The cultural contrast between Somalia and Norway is stark. While Somalia retains a collectivist perspective on SRH practice [4,9], Norwegian culture places value on informed individual choice . Regular use of contraception is not the norm in Somalia (where the prevalence rate is reported to be <10% ), with popular opinion on the matter being influenced by the decisions of religious leaders . Conversely, in Norway, contraception is a popular preventive health measure . Contemporary sexuality education is non-existent in Somalia , whereas health awareness programmes constitute a core part of Norwegian public health. Moreover, Somali culture provides a framework for constructing SRH needs solely based on abstinence [4,8,11], which is not the case in Norway . Thus, sexuality education , contraception [7,16,17] and general SRH matters [11,20] are controversial because of valued Somali principles of modesty, chastity and sexual accountability.
Strengths and limitations of the study
There are two key strengths of this study. First, the study process is explained clearly and in detail to facilitate similar future research on this sensitive issue. Second, the study provides important information about a minority group, on whom research is limited.

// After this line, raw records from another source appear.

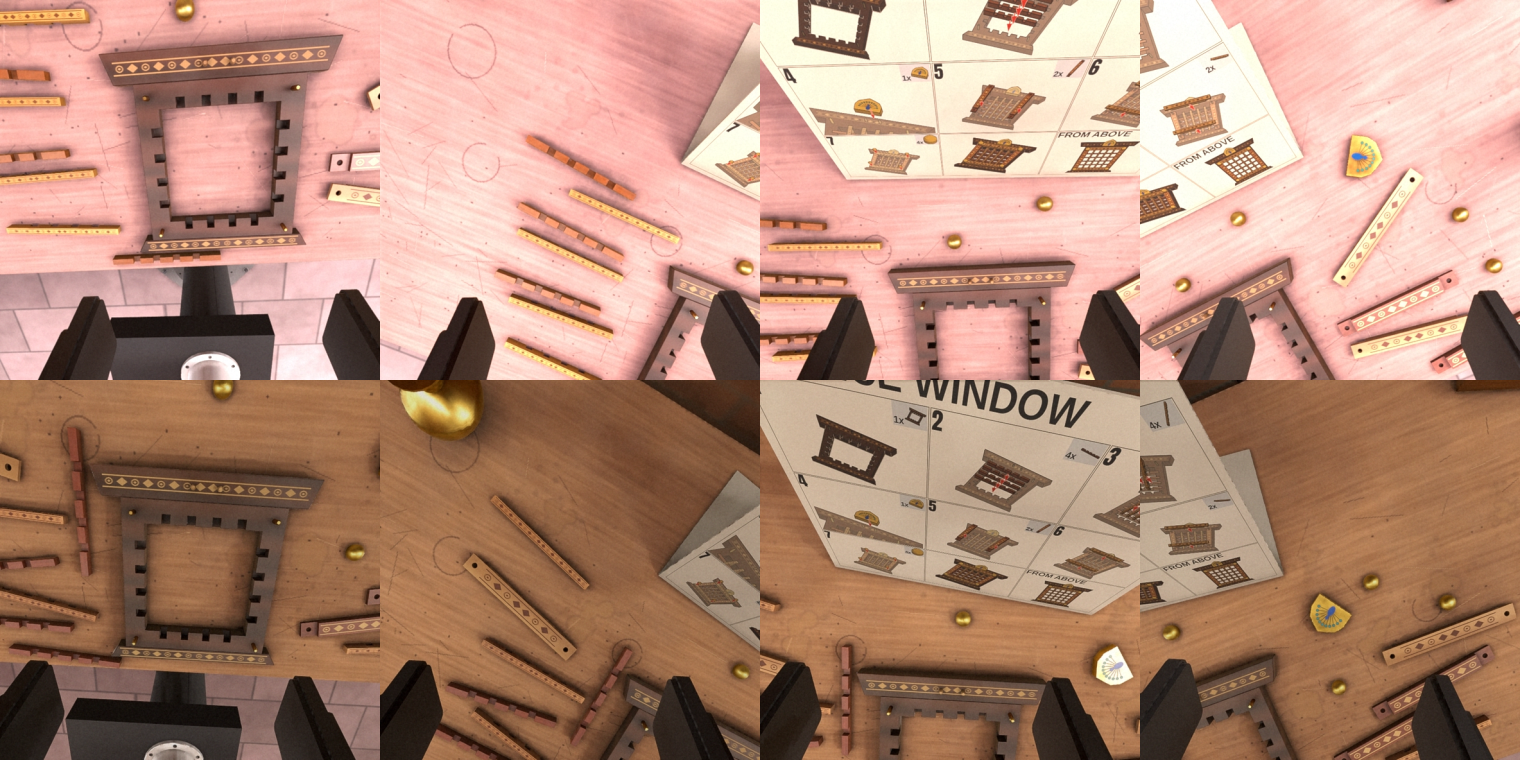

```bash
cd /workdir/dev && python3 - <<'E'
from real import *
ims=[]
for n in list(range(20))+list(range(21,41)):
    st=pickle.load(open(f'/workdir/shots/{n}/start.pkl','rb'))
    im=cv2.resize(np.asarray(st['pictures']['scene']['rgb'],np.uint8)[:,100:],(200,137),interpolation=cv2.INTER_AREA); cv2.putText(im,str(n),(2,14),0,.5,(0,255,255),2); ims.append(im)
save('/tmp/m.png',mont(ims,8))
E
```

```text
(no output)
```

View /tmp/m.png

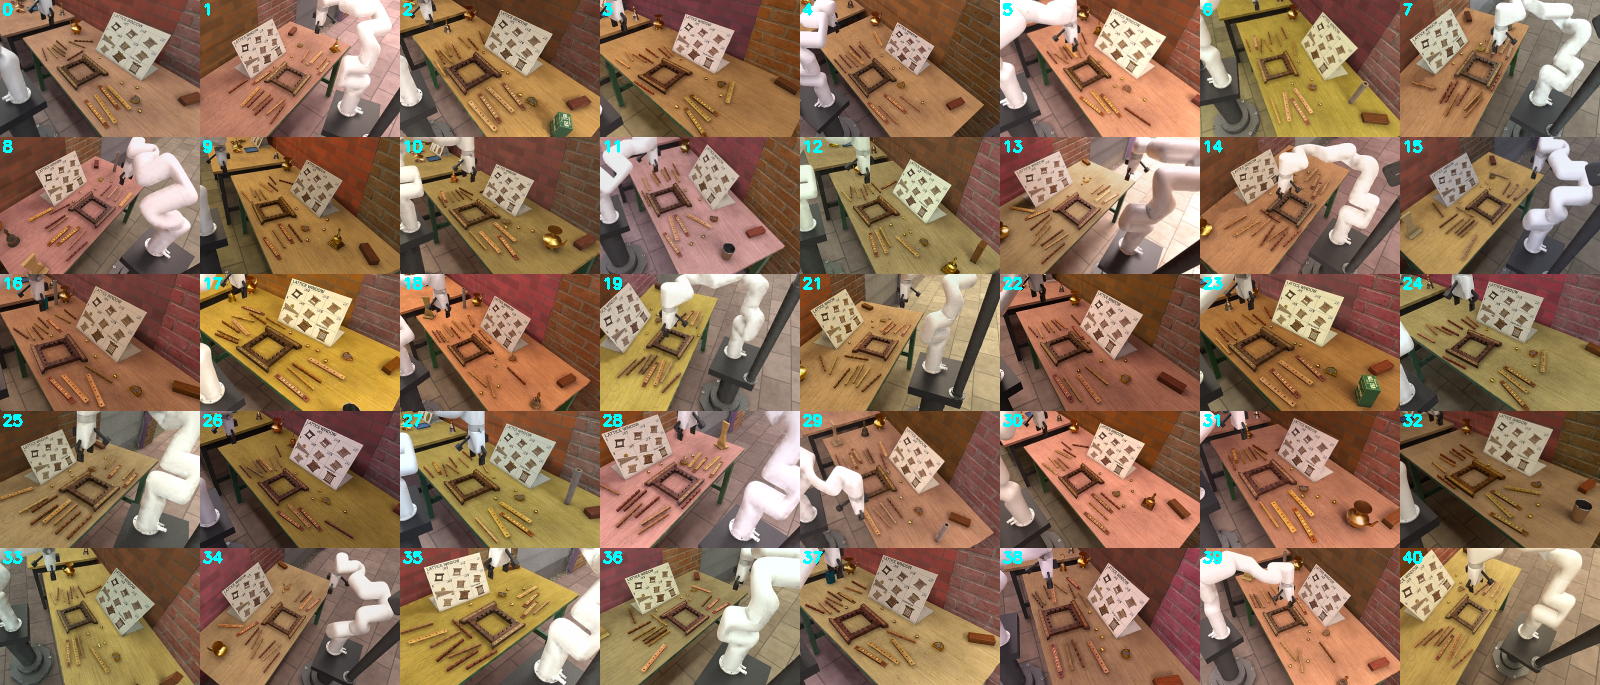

The main limitations of the study are the recruitment process and the language barrier between the participants and the interviewer. Married female Somali adolescents, who could have given rich data on wider perceptions of SRH services, especially those related to contraception, were not included. Moreover, the participation refusal rate of more than 70% and the fact that the majority of the participants were selected during secondary recruitment via snowballing might have led to less variability in the information gathered. However, the follow-up interviews, which enabled sustained communication with participants and allowed a certain amount of trust to develop, limited bias to some extent. Also, the language barrier was addressed as interviews were cross-checked by the participants at least twice, shortly after the main session and/or later by follow-up, to ensure accuracy of the information (participants were requested to have another interview owing to time constraints during the first interaction).
Relevance of the findings
The findings contribute to further understanding about Somali girls’ choice of SRH services and decision making as well as barriers to SRH uptake. Recommendations are given to increase the outreach of SRH services.
To gain a wider perspective of cultural influences on SRH, it would be useful to seek the views of first-generation Somali migrants, young married Somalis and marginal groups such as undocumented and recent Somali migrants. To inform a culturally sensitive sexuality education programme, a study including both male and female Somali adolescents may indicate their expectations and provide recommendations for a culturally inclusive programme. Simplified online services and sexuality education compliance are also potential topics for study. Finally, a comparative study among Somali adolescents and their Western peers could be conducted to measure acceptance of sexuality education and its mode of delivery.